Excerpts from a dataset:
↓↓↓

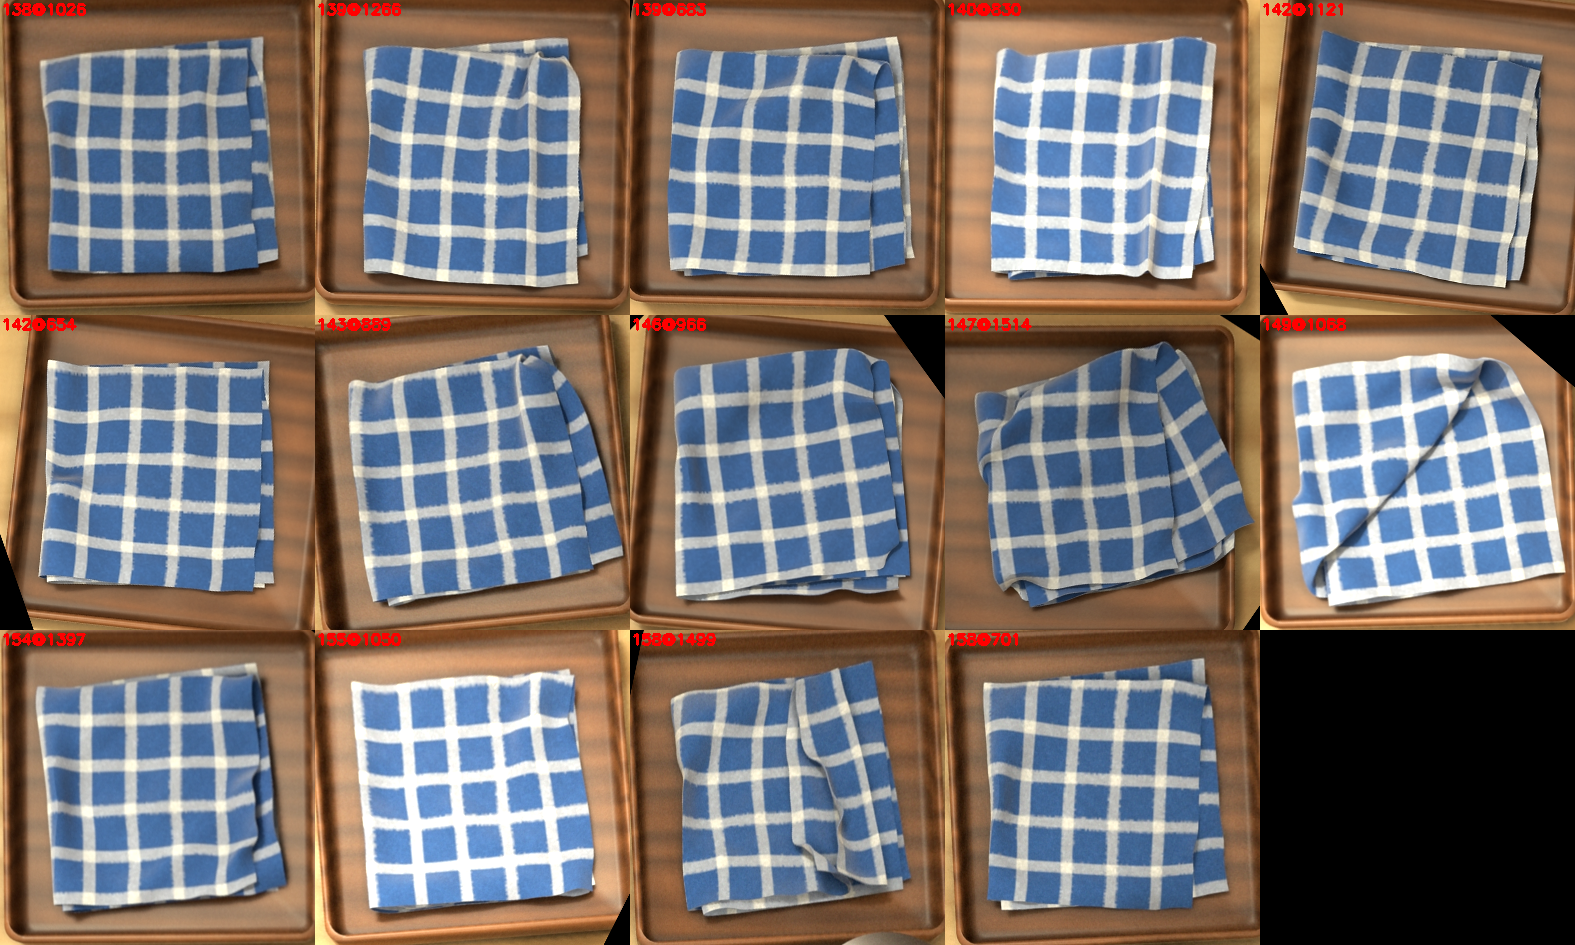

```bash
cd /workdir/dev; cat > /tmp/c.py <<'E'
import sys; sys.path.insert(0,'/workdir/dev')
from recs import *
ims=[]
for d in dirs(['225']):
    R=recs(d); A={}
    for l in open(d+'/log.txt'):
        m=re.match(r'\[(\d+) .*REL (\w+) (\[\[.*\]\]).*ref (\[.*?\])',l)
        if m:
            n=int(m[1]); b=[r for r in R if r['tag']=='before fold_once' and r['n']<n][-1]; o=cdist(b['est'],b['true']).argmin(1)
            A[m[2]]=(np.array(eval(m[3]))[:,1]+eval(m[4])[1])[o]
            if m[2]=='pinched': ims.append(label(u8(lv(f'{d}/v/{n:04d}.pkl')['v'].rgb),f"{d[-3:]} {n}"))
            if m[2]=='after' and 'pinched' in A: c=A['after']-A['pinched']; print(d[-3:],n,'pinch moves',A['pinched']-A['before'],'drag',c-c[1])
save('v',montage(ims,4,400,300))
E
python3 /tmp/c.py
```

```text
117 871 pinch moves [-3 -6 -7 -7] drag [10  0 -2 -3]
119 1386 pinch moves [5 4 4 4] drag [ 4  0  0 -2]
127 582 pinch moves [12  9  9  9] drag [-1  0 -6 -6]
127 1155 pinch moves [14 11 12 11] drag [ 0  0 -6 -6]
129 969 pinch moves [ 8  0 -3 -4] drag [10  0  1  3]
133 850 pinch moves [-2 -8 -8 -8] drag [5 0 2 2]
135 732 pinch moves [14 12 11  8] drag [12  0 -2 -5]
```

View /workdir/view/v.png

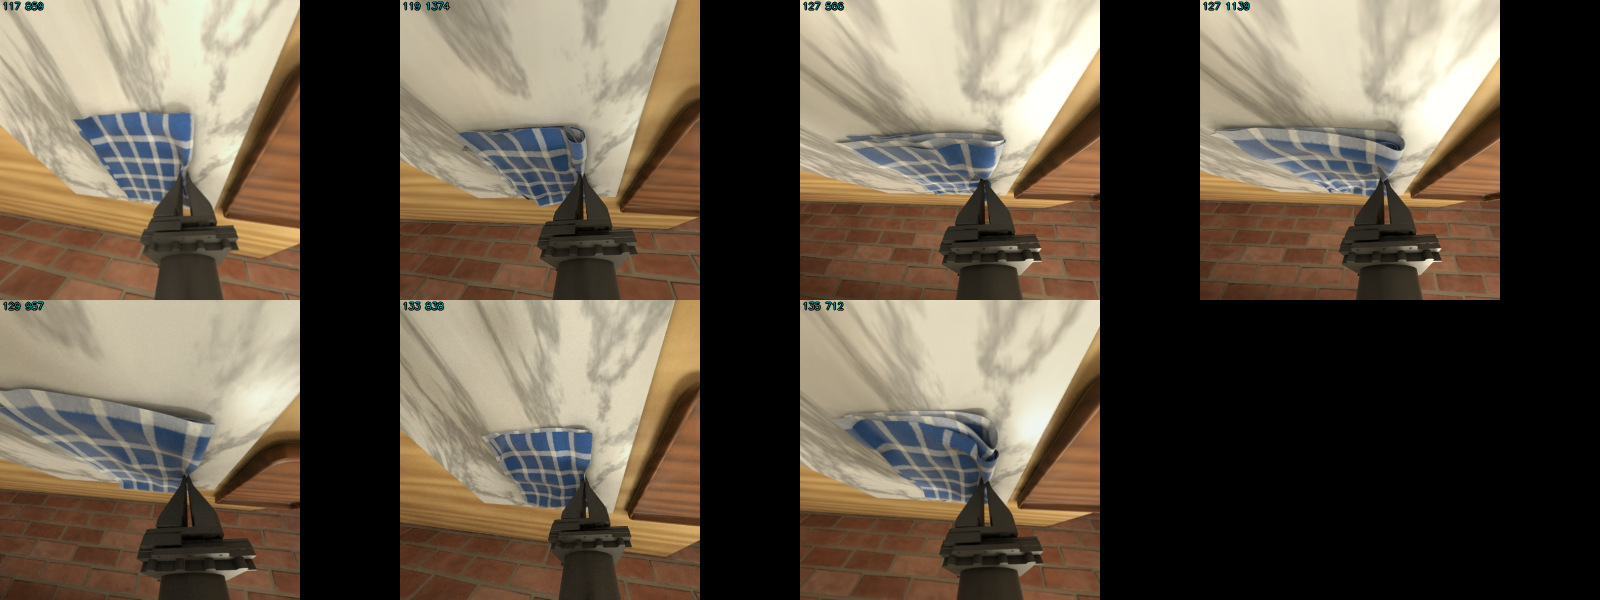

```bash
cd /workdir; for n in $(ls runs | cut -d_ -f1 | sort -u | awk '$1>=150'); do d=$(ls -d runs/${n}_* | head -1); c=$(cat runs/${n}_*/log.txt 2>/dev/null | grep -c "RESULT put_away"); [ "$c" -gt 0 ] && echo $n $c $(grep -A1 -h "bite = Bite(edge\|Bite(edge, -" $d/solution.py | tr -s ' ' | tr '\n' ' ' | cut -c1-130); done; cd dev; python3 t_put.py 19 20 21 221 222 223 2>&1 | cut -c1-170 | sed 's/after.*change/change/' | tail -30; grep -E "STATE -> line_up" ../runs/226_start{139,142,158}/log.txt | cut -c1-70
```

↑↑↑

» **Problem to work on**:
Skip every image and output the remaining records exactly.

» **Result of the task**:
```bash
cd /workdir/dev; cat > /tmp/c.py <<'E'
import sys; sys.path.insert(0,'/workdir/dev')
from recs import *
ims=[]
for d in dirs(['225']):
    R=recs(d); A={}
    for l in open(d+'/log.txt'):
        m=re.match(r'\[(\d+) .*REL (\w+) (\[\[.*\]\]).*ref (\[.*?\])',l)
        if m:
            n=int(m[1]); b=[r for r in R if r['tag']=='before fold_once' and r['n']<n][-1]; o=cdist(b['est'],b['true']).argmin(1)
            A[m[2]]=(np.array(eval(m[3]))[:,1]+eval(m[4])[1])[o]
            if m[2]=='pinched': ims.append(label(u8(lv(f'{d}/v/{n:04d}.pkl')['v'].rgb),f"{d[-3:]} {n}"))
            if m[2]=='after' and 'pinched' in A: c=A['after']-A['pinched']; print(d[-3:],n,'pinch moves',A['pinched']-A['before'],'drag',c-c[1])
save('v',montage(ims,4,400,300))
E
python3 /tmp/c.py
```

```text
117 871 pinch moves [-3 -6 -7 -7] drag [10  0 -2 -3]
119 1386 pinch moves [5 4 4 4] drag [ 4  0  0 -2]
127 582 pinch moves [12  9  9  9] drag [-1  0 -6 -6]
127 1155 pinch moves [14 11 12 11] drag [ 0  0 -6 -6]
129 969 pinch moves [ 8  0 -3 -4] drag [10  0  1  3]
133 850 pinch moves [-2 -8 -8 -8] drag [5 0 2 2]
135 732 pinch moves [14 12 11  8] drag [12  0 -2 -5]
```

View /workdir/view/v.png


```bash
cd /workdir; for n in $(ls runs | cut -d_ -f1 | sort -u | awk '$1>=150'); do d=$(ls -d runs/${n}_* | head -1); c=$(cat runs/${n}_*/log.txt 2>/dev/null | grep -c "RESULT put_away"); [ "$c" -gt 0 ] && echo $n $c $(grep -A1 -h "bite = Bite(edge\|Bite(edge, -" $d/solution.py | tr -s ' ' | tr '\n' ' ' | cut -c1-130); done; cd dev; python3 t_put.py 19 20 21 221 222 223 2>&1 | cut -c1-170 | sed 's/after.*change/change/' | tail -30; grep -E "STATE -> line_up" ../runs/226_start{139,142,158}/log.txt | cut -c1-70
```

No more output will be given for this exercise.